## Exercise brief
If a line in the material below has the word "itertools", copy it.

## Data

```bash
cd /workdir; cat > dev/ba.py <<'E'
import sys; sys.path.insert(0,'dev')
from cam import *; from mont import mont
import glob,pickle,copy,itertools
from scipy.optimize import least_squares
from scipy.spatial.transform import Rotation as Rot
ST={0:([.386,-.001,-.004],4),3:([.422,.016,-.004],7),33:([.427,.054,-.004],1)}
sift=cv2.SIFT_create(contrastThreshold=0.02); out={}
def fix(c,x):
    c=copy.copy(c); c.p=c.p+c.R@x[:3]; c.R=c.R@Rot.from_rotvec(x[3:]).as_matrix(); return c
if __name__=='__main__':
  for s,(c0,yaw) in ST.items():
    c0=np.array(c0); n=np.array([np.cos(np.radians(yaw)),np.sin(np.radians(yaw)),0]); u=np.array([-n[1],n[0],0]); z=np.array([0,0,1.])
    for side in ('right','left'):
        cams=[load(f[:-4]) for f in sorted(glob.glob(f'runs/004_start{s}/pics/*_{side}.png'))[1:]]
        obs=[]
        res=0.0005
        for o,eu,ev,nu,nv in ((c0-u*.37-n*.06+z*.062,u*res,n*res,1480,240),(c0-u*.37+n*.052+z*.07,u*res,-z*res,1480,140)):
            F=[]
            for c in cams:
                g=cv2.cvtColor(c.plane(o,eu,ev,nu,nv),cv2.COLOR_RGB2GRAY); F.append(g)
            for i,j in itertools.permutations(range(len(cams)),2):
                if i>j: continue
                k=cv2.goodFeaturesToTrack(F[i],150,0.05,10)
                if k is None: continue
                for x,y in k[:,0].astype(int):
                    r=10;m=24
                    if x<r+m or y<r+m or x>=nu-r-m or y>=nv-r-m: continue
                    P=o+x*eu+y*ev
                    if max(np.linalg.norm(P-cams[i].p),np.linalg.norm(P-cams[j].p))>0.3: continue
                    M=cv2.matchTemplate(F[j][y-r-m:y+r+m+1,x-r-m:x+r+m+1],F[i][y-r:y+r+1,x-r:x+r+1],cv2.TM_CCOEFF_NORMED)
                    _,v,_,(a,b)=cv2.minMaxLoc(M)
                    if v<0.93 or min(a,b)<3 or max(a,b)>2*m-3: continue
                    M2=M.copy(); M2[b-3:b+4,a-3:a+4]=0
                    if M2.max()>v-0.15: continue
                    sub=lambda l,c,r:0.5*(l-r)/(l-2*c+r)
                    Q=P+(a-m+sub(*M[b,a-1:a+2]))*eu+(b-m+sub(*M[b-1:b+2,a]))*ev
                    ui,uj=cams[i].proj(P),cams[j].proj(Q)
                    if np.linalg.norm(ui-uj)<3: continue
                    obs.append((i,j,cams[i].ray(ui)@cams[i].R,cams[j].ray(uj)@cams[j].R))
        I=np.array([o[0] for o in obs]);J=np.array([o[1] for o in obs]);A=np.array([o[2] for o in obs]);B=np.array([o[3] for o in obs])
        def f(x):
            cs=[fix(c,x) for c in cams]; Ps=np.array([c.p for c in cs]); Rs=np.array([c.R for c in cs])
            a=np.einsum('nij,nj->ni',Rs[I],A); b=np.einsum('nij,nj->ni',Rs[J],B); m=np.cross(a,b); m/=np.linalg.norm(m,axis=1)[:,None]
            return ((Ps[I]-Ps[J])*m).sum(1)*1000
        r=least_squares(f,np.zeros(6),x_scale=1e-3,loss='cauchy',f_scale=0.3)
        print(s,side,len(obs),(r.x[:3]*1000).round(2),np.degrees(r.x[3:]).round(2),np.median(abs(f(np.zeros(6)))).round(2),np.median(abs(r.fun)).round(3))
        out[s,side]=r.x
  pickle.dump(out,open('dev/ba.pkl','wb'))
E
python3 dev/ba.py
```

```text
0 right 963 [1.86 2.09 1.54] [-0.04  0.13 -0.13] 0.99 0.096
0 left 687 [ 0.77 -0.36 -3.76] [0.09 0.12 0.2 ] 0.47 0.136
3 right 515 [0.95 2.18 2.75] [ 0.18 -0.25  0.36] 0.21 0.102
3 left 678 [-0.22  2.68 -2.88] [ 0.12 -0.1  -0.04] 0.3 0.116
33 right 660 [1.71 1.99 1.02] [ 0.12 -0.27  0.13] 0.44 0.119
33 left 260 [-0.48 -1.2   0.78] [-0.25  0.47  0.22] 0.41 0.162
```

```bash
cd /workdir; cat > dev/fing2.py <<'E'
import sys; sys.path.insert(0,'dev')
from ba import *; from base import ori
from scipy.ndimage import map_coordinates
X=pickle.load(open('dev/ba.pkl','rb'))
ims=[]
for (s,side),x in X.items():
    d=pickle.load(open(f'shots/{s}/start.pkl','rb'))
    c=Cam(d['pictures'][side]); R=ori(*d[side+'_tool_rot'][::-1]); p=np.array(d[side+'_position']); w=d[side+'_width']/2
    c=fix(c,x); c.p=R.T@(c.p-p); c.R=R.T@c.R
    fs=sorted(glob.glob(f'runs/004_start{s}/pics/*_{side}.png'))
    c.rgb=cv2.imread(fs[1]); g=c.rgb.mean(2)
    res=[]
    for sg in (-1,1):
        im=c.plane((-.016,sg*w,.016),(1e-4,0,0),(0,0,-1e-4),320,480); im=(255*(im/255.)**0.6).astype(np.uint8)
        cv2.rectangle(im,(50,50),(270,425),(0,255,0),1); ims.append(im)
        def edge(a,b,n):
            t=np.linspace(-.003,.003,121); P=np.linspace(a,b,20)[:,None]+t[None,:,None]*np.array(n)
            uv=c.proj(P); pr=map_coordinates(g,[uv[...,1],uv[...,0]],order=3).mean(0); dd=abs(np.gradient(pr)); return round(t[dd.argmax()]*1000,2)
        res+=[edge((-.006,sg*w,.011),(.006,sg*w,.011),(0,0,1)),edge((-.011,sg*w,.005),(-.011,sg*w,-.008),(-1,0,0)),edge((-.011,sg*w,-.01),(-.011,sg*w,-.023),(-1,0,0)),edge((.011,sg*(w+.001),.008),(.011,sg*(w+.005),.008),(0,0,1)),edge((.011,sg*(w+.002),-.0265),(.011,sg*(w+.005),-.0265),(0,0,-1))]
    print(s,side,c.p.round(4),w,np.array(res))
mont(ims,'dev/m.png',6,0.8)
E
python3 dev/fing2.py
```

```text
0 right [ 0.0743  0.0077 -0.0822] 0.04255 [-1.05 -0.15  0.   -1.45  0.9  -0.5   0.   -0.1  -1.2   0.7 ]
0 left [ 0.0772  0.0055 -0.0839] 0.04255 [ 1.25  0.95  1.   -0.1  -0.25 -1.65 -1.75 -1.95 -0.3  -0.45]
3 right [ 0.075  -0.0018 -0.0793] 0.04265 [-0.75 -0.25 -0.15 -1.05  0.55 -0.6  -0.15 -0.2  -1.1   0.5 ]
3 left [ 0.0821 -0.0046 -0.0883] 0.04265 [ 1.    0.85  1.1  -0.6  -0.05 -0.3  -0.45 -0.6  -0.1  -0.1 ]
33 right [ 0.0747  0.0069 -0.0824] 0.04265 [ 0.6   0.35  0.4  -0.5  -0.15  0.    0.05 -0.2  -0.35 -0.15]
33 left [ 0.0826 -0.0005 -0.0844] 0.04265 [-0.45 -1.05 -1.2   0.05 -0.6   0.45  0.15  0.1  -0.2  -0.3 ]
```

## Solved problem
import glob,pickle,copy,itertools
            for i,j in itertools.permutations(range(len(cams)),2):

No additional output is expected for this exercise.